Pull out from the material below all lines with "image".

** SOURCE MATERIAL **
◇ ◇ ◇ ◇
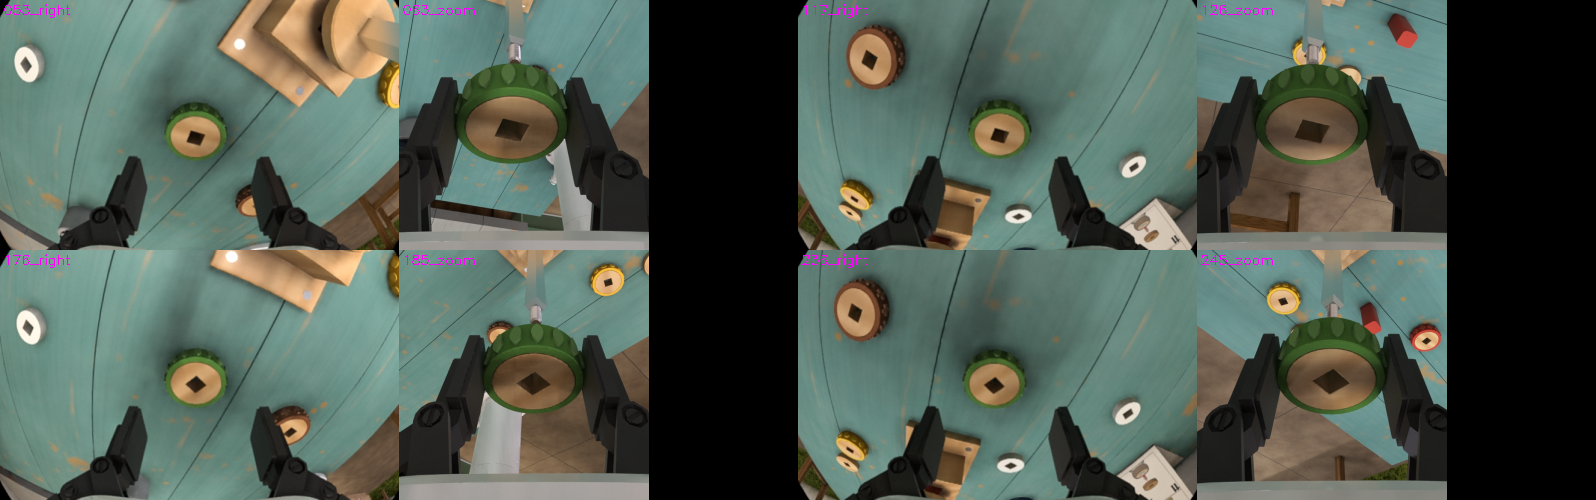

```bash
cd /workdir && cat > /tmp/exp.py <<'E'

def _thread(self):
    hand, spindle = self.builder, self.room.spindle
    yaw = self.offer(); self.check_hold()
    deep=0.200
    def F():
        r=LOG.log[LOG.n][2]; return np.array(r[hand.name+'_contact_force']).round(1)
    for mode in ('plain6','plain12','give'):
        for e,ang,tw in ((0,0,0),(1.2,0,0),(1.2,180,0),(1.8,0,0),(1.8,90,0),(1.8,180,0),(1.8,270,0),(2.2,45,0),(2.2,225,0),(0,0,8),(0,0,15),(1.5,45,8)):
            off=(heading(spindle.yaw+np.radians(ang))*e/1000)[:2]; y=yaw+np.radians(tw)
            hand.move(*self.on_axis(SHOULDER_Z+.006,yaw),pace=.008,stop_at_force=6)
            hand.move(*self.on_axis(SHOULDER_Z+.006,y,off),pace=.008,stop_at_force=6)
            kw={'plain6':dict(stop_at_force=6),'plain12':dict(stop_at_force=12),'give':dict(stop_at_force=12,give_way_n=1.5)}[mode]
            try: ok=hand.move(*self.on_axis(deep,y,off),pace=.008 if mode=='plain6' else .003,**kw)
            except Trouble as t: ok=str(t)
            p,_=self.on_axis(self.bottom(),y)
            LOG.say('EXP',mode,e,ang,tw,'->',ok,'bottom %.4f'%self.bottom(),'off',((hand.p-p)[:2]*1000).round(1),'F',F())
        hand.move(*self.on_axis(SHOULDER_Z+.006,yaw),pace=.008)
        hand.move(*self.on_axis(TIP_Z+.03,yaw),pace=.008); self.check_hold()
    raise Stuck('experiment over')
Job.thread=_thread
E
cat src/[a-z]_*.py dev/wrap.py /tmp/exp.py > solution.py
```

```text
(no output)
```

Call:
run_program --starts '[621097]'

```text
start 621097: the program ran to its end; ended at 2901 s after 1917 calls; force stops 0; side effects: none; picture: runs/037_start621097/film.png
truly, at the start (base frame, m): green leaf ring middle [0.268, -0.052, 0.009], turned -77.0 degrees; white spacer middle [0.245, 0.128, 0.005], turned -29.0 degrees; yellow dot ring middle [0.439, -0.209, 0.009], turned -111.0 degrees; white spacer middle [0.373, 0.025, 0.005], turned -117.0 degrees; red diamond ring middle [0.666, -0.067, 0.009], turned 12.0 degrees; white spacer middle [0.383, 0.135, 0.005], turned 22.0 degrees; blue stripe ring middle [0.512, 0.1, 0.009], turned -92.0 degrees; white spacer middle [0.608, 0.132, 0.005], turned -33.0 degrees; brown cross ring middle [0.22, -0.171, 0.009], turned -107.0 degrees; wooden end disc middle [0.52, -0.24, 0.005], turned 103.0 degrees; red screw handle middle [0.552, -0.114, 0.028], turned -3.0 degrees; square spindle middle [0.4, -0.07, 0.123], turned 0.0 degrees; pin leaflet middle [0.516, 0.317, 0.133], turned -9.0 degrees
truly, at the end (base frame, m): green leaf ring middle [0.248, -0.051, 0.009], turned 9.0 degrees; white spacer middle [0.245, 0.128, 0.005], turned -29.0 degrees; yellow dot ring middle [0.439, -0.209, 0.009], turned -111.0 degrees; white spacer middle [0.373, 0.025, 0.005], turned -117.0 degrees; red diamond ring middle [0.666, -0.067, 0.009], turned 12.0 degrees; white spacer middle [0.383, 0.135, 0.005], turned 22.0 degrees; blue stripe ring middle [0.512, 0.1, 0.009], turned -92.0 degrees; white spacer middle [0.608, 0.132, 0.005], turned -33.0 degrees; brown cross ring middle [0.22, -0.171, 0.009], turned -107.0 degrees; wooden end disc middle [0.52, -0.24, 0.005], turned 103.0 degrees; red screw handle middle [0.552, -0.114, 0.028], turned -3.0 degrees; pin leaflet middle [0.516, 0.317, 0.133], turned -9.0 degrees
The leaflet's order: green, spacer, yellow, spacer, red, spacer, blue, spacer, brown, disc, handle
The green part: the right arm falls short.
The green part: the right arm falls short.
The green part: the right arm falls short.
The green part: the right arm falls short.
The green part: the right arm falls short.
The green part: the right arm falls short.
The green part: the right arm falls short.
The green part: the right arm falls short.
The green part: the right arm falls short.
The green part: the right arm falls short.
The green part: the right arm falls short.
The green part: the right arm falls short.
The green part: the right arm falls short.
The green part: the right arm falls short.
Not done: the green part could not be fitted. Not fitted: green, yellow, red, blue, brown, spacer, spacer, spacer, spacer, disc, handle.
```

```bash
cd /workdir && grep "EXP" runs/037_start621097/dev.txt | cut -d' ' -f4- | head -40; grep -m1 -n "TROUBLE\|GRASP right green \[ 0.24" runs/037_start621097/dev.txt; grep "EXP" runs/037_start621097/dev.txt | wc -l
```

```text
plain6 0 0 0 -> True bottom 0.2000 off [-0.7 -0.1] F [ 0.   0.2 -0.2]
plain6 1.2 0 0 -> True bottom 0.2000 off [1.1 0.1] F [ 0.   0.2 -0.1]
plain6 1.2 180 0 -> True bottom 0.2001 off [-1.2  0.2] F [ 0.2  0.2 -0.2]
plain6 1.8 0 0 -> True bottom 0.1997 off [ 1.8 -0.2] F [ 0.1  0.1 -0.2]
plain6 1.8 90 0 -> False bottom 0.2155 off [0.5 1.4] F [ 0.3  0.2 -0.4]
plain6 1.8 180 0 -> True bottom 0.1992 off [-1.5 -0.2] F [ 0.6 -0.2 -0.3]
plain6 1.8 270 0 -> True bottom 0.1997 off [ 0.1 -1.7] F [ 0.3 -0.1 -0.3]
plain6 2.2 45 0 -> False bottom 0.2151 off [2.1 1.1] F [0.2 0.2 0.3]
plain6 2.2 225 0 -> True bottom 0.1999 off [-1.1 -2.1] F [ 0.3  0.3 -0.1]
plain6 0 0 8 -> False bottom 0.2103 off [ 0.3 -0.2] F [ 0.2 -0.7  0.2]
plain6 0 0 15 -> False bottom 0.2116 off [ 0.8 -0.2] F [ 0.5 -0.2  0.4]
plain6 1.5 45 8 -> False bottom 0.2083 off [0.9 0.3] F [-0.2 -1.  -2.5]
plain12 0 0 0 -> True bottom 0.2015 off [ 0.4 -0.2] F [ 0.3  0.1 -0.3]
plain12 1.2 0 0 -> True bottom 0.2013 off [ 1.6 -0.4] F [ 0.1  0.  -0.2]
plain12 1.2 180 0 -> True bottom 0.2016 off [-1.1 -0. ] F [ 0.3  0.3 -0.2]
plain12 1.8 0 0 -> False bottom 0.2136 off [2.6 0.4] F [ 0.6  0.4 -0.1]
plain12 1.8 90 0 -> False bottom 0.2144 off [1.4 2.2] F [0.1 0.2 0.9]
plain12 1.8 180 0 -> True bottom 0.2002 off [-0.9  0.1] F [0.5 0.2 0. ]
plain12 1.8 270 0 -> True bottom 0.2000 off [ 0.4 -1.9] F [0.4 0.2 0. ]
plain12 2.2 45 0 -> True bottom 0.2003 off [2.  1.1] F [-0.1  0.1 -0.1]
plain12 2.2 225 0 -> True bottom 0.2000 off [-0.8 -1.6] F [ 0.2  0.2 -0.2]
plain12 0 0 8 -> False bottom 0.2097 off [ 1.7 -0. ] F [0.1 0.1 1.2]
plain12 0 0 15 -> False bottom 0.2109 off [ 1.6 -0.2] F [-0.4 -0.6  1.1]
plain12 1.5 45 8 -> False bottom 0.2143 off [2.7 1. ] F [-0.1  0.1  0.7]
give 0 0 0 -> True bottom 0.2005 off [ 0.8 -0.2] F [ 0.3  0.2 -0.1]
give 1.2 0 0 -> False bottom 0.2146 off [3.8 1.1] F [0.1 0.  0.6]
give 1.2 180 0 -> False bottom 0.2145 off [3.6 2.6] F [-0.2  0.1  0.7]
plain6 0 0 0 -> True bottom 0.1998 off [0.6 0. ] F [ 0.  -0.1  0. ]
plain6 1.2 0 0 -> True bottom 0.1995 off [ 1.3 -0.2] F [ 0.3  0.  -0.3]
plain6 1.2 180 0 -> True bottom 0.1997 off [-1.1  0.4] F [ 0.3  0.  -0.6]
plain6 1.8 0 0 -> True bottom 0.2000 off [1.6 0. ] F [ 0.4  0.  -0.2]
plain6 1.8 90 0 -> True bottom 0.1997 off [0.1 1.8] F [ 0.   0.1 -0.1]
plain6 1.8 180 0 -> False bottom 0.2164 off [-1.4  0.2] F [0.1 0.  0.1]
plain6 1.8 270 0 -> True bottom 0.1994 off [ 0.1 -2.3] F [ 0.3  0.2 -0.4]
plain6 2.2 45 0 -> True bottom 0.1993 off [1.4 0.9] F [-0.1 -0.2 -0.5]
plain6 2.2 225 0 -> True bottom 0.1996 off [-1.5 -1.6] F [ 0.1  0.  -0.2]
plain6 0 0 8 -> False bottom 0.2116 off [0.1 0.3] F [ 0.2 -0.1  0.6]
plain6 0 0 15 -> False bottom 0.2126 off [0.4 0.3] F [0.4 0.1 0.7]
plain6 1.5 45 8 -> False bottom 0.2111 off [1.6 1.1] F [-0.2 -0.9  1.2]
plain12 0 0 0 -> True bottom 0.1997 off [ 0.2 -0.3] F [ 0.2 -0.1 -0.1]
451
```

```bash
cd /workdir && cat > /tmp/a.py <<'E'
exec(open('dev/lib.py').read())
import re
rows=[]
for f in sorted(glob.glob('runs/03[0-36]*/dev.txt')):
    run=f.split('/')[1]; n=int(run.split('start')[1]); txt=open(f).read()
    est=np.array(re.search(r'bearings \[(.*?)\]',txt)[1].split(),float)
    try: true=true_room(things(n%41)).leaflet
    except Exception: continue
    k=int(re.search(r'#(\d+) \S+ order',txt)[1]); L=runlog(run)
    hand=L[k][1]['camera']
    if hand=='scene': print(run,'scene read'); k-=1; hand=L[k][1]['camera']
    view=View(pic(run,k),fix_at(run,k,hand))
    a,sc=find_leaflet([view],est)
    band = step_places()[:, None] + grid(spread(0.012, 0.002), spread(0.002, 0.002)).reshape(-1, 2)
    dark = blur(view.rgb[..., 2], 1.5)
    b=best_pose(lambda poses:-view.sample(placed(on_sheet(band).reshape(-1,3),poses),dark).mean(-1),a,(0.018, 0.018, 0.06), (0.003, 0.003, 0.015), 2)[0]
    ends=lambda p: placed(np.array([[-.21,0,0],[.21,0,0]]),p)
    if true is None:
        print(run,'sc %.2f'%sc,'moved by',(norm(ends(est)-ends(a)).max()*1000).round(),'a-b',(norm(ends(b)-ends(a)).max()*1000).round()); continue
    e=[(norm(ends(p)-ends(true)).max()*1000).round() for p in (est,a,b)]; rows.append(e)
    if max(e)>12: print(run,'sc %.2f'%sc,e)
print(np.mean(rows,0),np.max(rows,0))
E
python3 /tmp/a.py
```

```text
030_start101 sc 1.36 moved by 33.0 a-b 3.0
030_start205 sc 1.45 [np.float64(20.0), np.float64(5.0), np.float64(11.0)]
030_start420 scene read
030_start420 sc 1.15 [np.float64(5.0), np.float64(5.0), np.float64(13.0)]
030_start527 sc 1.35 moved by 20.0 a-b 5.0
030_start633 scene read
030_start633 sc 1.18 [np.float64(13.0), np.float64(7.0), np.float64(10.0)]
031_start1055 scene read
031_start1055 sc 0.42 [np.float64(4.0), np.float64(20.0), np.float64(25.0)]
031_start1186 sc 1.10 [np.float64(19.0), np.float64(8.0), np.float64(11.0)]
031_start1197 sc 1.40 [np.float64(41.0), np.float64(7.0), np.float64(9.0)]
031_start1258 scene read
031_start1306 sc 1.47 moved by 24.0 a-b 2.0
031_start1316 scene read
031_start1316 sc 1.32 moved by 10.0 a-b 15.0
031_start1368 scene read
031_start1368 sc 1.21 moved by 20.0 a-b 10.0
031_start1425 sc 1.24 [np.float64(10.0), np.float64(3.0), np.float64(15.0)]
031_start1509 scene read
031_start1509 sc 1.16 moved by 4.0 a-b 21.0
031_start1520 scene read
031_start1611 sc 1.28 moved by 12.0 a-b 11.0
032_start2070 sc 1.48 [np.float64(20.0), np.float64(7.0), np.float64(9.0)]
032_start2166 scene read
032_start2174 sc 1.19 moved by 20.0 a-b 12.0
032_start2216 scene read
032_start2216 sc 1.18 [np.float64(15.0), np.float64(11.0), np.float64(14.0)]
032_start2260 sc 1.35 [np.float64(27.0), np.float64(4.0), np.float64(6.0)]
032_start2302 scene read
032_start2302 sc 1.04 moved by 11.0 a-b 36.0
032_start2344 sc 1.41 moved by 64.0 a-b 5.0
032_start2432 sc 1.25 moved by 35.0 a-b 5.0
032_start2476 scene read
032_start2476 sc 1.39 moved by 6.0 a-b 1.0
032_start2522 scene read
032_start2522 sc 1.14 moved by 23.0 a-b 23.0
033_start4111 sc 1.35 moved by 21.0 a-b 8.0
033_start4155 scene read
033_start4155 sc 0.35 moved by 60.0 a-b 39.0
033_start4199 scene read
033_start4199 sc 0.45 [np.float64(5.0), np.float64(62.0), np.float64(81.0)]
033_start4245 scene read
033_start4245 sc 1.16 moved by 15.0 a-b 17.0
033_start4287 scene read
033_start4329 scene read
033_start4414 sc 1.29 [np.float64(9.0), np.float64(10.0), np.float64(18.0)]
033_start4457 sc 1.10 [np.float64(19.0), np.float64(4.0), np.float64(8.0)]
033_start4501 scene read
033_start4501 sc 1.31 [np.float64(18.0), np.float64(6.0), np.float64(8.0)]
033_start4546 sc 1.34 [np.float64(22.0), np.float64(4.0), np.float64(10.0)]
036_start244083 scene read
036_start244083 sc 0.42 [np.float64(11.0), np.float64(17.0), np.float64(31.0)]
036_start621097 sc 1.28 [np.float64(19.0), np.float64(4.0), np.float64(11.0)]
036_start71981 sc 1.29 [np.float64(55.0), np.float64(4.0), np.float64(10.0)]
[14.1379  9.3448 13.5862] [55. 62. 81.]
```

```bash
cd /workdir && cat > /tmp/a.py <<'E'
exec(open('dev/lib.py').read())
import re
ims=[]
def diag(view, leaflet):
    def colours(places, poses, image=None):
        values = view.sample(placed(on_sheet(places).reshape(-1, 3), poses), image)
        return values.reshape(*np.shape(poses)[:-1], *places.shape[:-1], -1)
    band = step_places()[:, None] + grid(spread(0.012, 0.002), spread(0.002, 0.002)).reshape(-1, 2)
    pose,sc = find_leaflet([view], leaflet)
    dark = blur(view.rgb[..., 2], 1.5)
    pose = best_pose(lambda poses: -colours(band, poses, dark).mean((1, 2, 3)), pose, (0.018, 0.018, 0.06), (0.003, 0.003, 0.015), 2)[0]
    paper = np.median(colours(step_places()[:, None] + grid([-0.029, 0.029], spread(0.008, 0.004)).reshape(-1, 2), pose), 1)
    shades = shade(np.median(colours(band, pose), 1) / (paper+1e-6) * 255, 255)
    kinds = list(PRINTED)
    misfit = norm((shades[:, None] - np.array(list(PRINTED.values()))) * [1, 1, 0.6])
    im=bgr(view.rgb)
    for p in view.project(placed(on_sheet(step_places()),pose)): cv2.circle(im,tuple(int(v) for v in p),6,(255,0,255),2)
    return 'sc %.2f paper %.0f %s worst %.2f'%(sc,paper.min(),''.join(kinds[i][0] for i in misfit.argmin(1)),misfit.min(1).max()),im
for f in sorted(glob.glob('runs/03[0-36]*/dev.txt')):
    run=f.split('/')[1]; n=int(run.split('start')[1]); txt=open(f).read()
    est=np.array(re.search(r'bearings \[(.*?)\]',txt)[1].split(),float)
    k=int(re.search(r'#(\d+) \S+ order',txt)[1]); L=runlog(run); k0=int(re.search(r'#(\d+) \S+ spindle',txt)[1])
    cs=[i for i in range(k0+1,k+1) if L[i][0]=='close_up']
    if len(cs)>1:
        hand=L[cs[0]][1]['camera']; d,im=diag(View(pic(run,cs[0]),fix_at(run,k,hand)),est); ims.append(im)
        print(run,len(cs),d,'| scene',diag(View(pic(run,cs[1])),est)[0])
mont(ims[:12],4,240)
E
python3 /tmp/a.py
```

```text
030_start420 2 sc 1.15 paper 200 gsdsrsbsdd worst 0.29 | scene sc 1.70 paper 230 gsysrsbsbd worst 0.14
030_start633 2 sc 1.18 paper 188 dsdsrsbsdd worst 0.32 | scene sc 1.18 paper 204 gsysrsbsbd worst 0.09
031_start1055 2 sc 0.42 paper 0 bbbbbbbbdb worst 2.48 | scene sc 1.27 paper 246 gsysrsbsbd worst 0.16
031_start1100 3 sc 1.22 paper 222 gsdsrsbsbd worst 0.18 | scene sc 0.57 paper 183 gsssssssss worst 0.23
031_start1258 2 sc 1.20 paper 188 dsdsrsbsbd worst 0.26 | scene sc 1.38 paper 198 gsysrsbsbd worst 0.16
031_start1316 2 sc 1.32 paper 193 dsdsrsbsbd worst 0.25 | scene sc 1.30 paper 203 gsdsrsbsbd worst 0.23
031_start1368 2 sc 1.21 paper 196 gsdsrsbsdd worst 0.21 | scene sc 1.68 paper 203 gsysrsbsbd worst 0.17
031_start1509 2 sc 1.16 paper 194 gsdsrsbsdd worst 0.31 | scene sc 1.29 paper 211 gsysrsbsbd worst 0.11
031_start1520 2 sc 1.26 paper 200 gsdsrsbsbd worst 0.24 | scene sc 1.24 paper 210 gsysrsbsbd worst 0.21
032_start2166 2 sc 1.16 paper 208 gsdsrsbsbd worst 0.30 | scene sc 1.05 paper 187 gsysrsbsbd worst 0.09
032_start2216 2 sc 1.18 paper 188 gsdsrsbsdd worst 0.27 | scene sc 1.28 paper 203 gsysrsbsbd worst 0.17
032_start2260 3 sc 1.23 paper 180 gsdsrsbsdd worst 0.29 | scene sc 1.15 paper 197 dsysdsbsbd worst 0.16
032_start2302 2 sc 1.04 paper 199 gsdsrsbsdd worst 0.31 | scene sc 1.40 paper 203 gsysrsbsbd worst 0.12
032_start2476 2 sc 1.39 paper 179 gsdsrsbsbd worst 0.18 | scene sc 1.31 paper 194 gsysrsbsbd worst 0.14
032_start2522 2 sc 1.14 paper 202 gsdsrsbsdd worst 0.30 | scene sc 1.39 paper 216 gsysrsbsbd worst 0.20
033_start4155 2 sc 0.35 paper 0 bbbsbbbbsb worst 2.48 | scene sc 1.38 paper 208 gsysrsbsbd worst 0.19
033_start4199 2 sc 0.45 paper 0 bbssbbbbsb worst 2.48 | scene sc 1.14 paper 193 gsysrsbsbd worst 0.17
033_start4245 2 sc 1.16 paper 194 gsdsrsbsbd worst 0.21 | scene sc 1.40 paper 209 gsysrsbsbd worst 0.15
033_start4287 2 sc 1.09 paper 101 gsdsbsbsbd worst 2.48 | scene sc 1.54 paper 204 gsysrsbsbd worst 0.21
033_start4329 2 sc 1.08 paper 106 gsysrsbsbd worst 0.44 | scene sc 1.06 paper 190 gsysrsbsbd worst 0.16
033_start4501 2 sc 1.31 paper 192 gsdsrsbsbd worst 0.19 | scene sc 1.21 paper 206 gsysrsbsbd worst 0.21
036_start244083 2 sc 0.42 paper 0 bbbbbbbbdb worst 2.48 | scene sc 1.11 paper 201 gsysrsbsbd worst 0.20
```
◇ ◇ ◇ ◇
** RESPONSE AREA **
    def colours(places, poses, image=None):
        values = view.sample(placed(on_sheet(places).reshape(-1, 3), poses), image)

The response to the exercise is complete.